And so, the first part ends with a description of how God governs all things strongly and
sweetly.
Passing on then to the second part of the Summa Theologiae, which is divided into the
prima secundae and the secunda secundae, St. Thomas will describe how we, as creatures,
return towards God in the moral life.
So in the first part of the Summa, he described God, the exemplar.
In the second part of the Sumi, he describes us, the image patterned on the
exemplar and oriented towards the exemplar.
He begins the prima secundae by describing beatitude, that term of our
striving towards which we proceed in this life, and he'll rule out all
created goods as sufficient.
He'll say only the uncreated good who is God is sufficient to complete our mind's inquiry and our will's striving. So we will only ever be satisfied
by God. And so then he zooms in on our human freedom as that principle whereby we choose
for God as God, whereby we choose our beatitude as such. Now, he'll clarify further how human
acts unfold, but that's getting into the weeds. So then he'll pass next to the acts, the human acts, or the acts of a human person, which we
share with the animals. We call these passions or emotions. He identifies 11.

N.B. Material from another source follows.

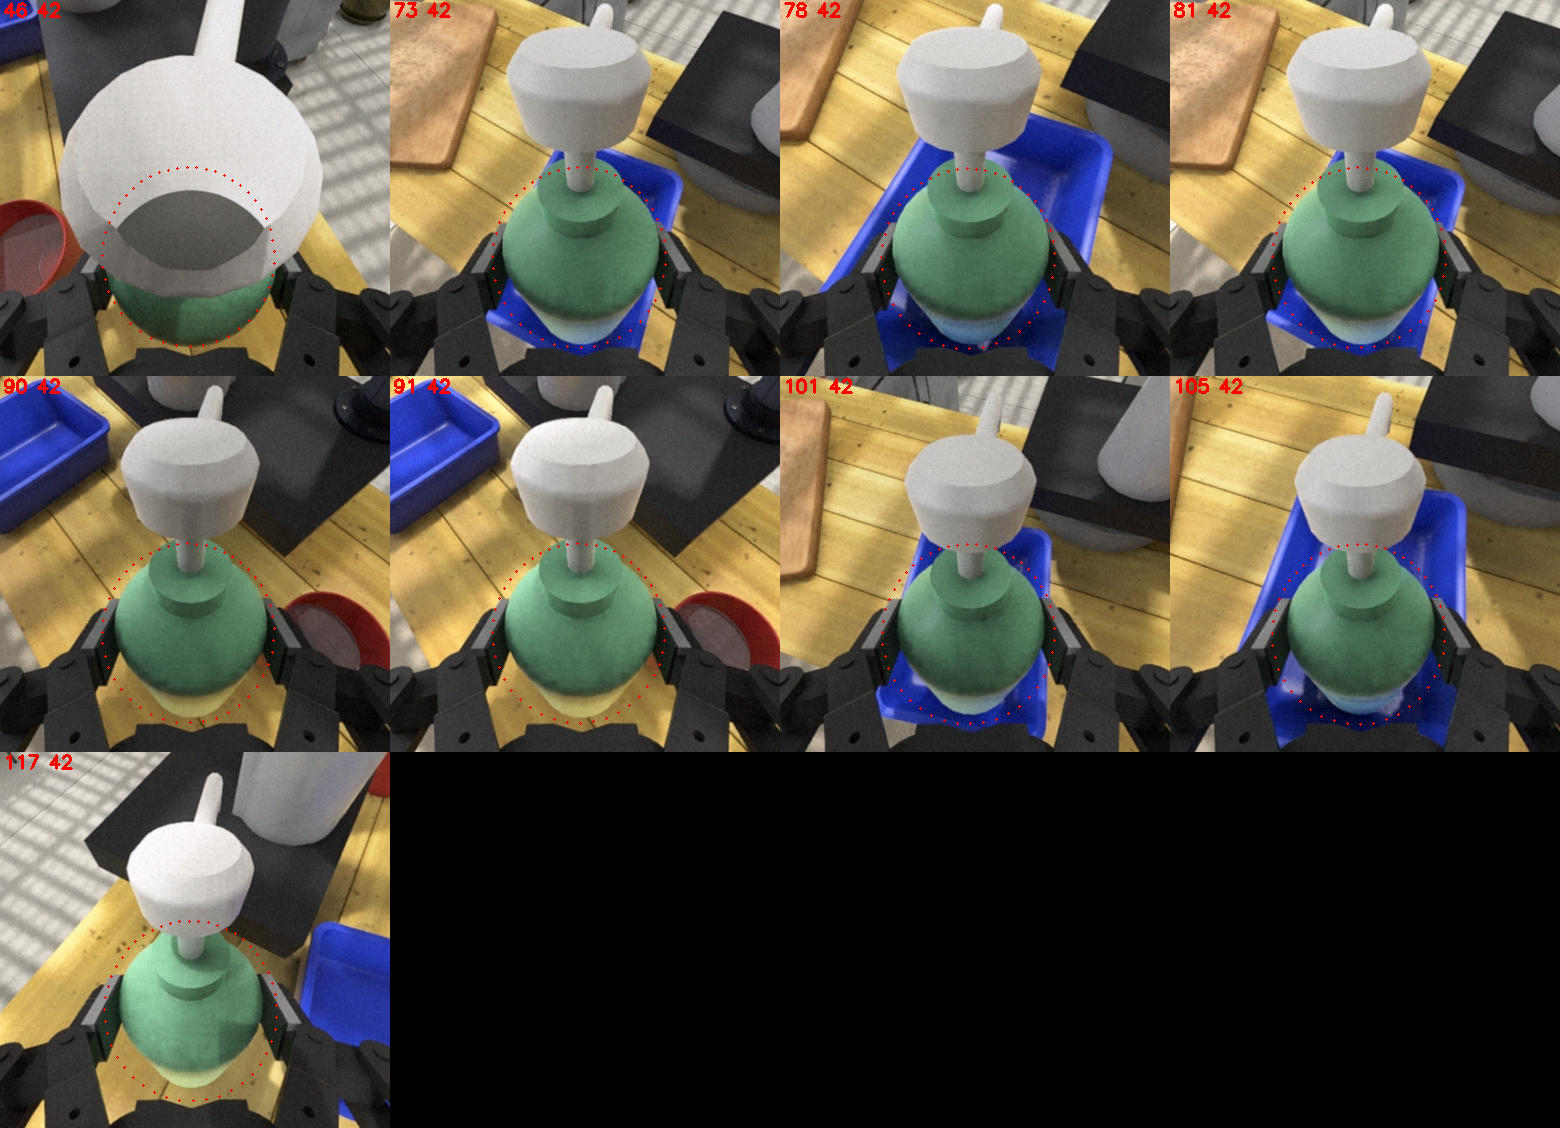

Love, desire, joy, hatred, aversion, sorrow, hope, and despair, fear, and daring, and
anger. He'll say these are things that we share with the beast, but ultimately we
want to incorporate them in a human culture.
We want to humanize them, and we do so by introducing them into the life of reason.
So then he passes on to a consideration of habits.
Habits are stable dispositions of our soul that inform our soul's powers so that they
can act stably or reliably towards their good and proceed to do so easily, promptly, and joyfully.
Now there are two main kinds of habits. There are virtues which are good habits
and vices which are bad habits. St. Thomas is principally concerned with
those good habits, that is, virtues, and he identifies the moral virtues which are
the virtues of the appetites, the intellectual virtues which are the
virtues of the mind, and then the theological virtues which are the virtues of the mind, and then the theological virtues, which are the virtues which orient us
towards God, or which actually get us to God.
He'll clarify further that virtues in one sense are acquired and in another sense they're infused.
That is to say, we can build up virtues by repeated action,
but there are certain virtues which only ever come to us from on high.
Nevertheless, in both cases, we can seek to cultivate or cooperate and build up what
is at work in our interior life. So then St. Thomas spends some time describing sin and vice. We won't
pause too terribly much there. And then at the end of the prima secundae, he describes those
exterior principles whereby we as human beings are perfected. And he treats law and grace.
Law, he says, it is an ordinance of reason for the common good given by the
one responsible and promulgated.
So he identifies four main kinds of law, eternal law, which is the
law as it exists in God, natural law, which is the law as it exists in us.
And then divine law, which would be like divine positive law.
So the Mosaic law, the old covenant, or the evangelical law, which would be like divine positive law, so the Mosaic law, the Old Covenant, or the evangelical law, the New Covenant, which he says is just the grace of the Holy
Spirit poured into our hearts, and then human law, which are the ways that we elaborate
the natural law for our particular time and place and circumstances.
And then when he describes grace, he has in mind sanctifying grace for the most part,
which is a habit of being that puts us right with God and orders all the parts of our supernatural organism. But then he'll clarify also actual graces, which are kind of
pinpricks of grace, and sacramental graces, those attached to the sacraments for particular things
in life, and then charismatic graces, which don't so much make us good as testify to the power
at work within the life of the church. We pass then to the secundi secunde, in which he describes
the principal virtues getting into the nitty-gritty of how we are saved in the moral life.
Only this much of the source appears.